Two days after charging that Trump supporters ooze “semi-fascism,” Biden said they “represent an extremism that threatens the very foundations of our republic” in a speech at Philadelphia’s Independence Hall. Flanked by Marines, Biden claimed they are doing nothing less than “destroying American democracy.”
These sentiments are echoed by other Democrats, like New York Gov. Kathleen Hochul, who told her political opponents they should “get out of town. Because you do not represent our values.”
Deepening crisis of capitalist parties
U.S. politics is presented in the media as a deepening clash between conservatives and liberals. This masks the fact that politics here, and everywhere else, reflect the division between class interests of the small layer of billionaire propertied families on the one hand, and on the other the millions of working people who they exploit and who bear the brunt of the capitalist economic and social crisis unfolding today.

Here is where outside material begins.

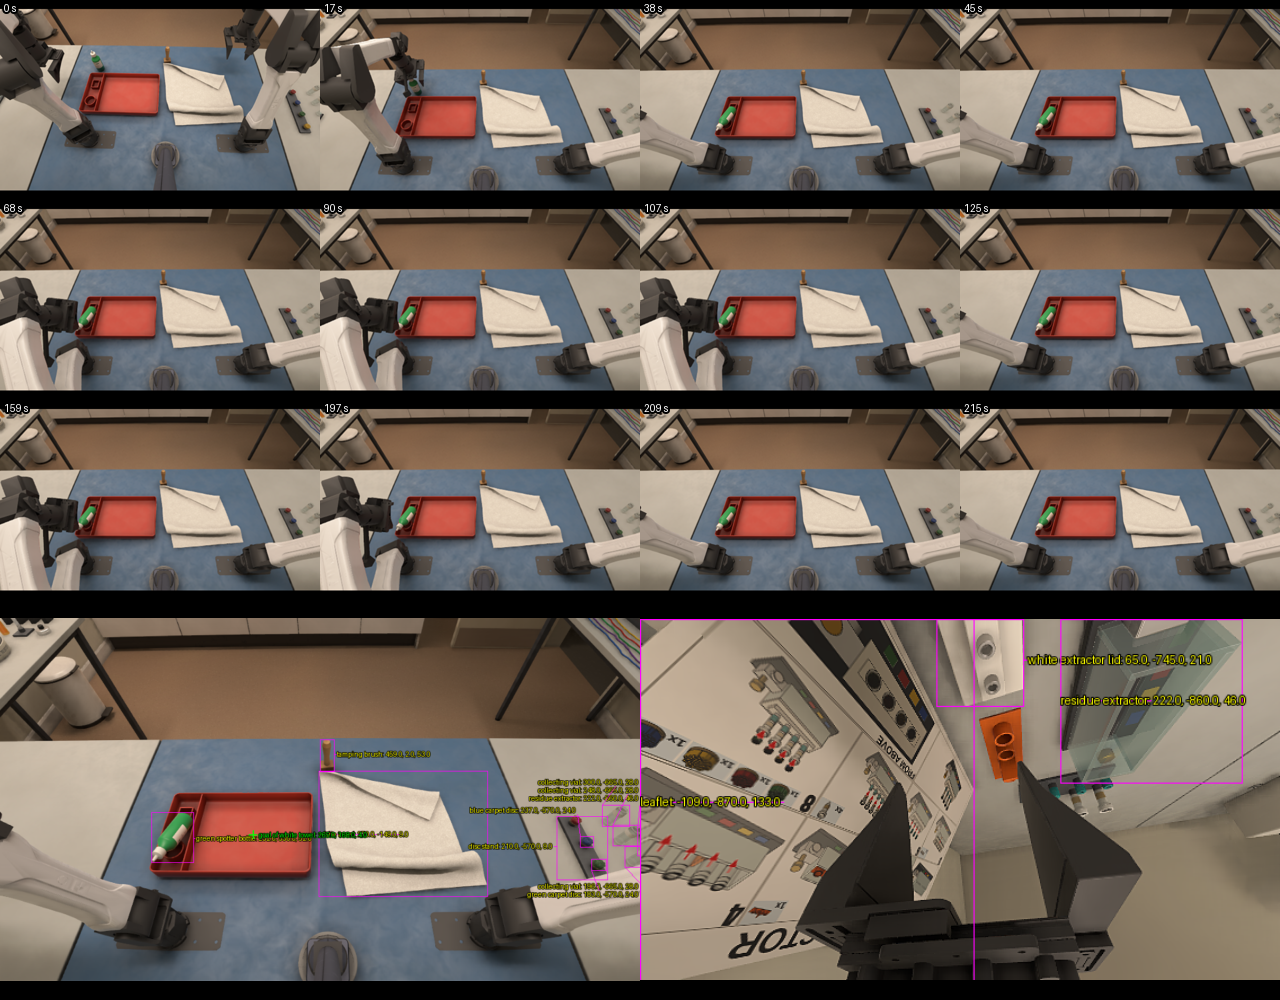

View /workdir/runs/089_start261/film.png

What the capitalist rulers and their middle-class apparatchiks dread is workers using our unions to fight for jobs, wages that match inflation, for control over safety and production on the job and the many other things we need. Through such struggles we discover what we’re capable of accomplishing as a class and recognize why workers need to organize our own political party, a labor party, independent of the exploiting classes and their political parties, to fight for political power ourselves.